If the value of correlation is insignificant or negligible. Whether We should run regression analysis or not. Obviously it will be insignificant, is it necessary to mention in article?
Hello Annu,
If you're asking, for a single candidate IV, if it shows a nonsignificant correlation with the target dependent variable (DV), should you then proceed with a bivariate regression (1 IV, 1 DV)? No, because you've already tested whether there is a nonzero slope for the best fitting regression line by evaluating whether the Pearson correlation is nonzero.
If you are screening a set of potential IVs for subsequent inclusion in a regression model, and only retaining those which show a significant bivariate relationship with the chosen DV, then:
1. Yes, you would mention all candidate IVs in your documentation;
2. Please recognize that this process is in no way guaranteed to yield the best ensemble of IVs for explaining differences in DV scores. As one simple example, the method above will almost assuredly omit possible suppressor variables.
Good luck with your work.
"Significance" is not what should concern you. It is a function of sample size, and even if you compare x-variables with the same sample size in a multiple regression, issues such as collinearity could foul such comparisons. Of course if your sample size is too small, you won't be able to discover much of anything. But you might try plotting the points with a regression "line," and put curves around it using the estimated variance of the prediction error. Don't forget heteroscedasticity.

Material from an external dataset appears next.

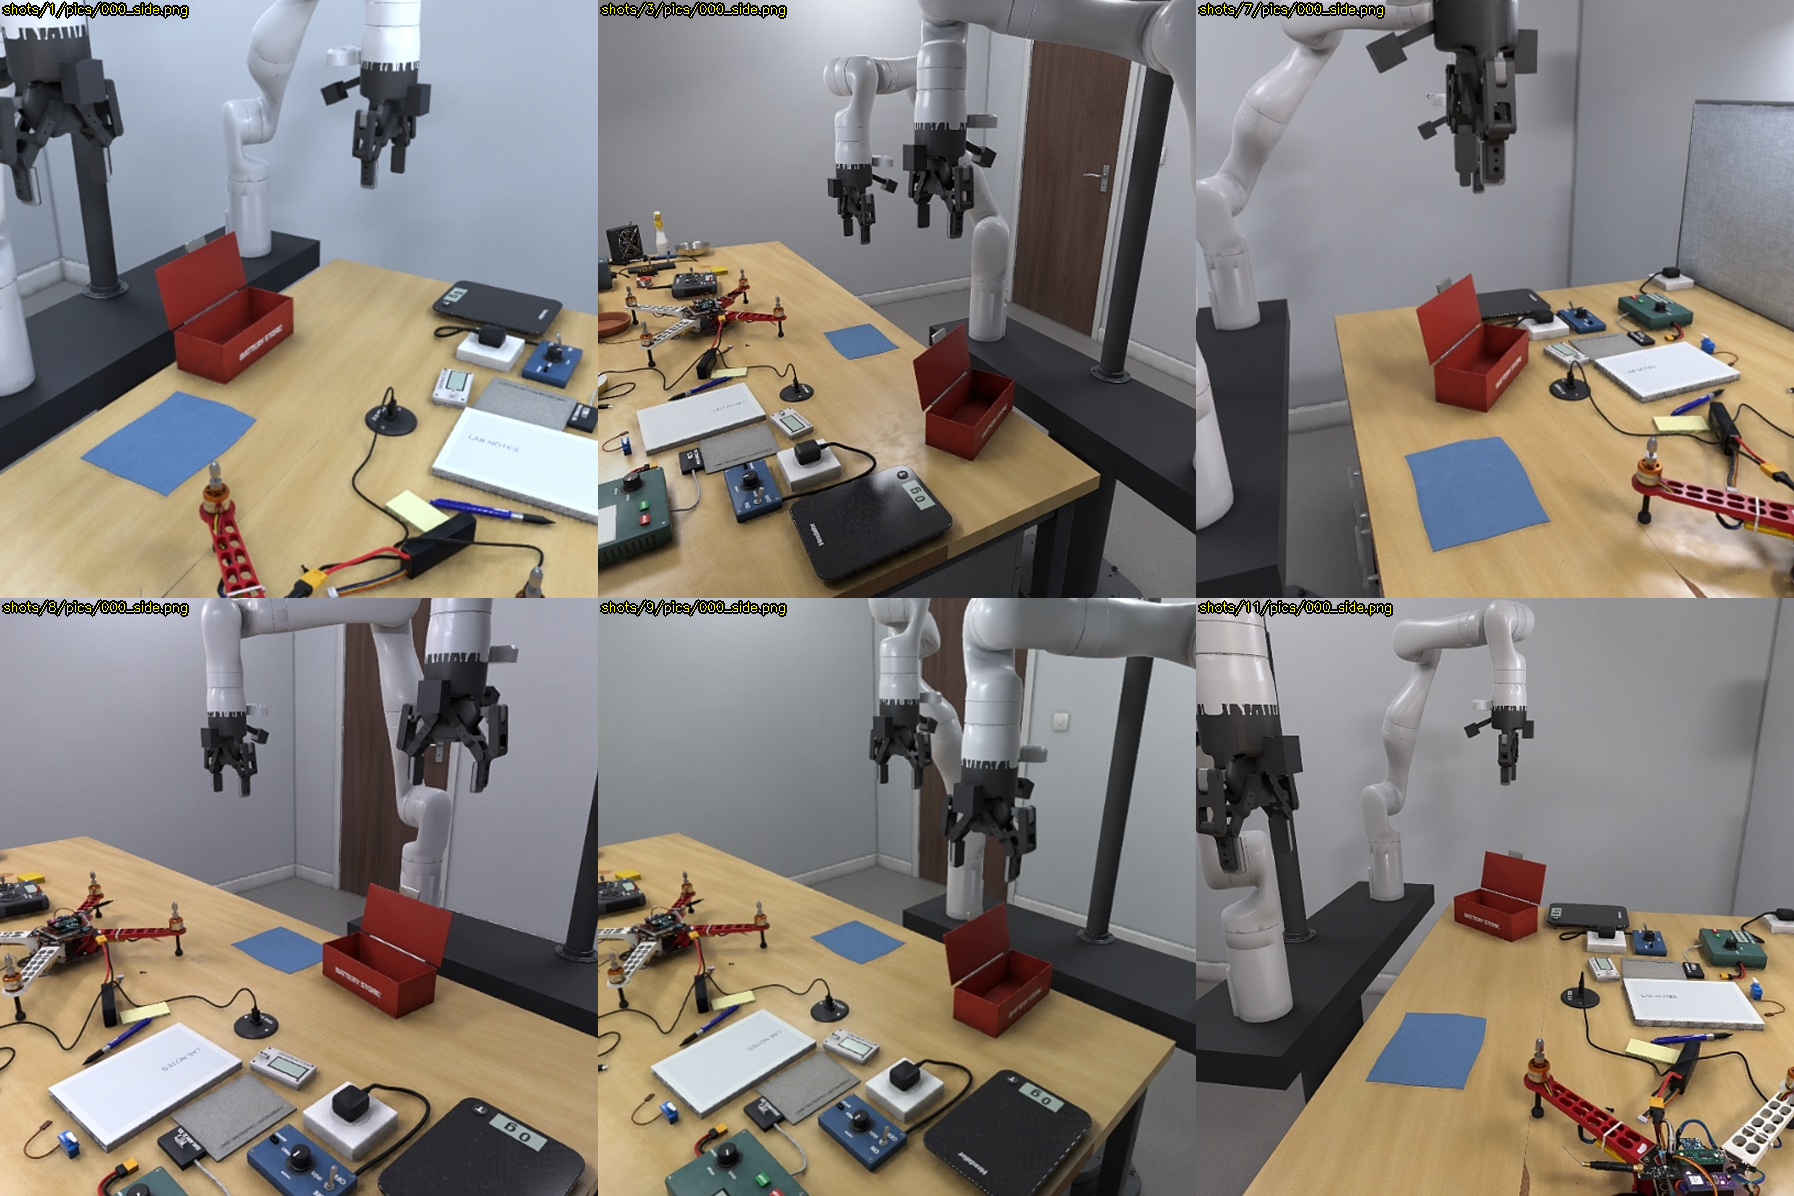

I know SAS does a good job of this. You could put predicted-y on the x-axis and the y-values on the y-axis (or estimated residuals on the y-axis when looking for heteroscedasticity, which is natural, associated with the predicted-yi as a size measure).
Penn State has some good introductory material on this, though they did not include heteroscedasticity, the last time I looked. You can find information from Penn State by searching on a term, and including "Pennsylvania State University" in the search.
Best wishes.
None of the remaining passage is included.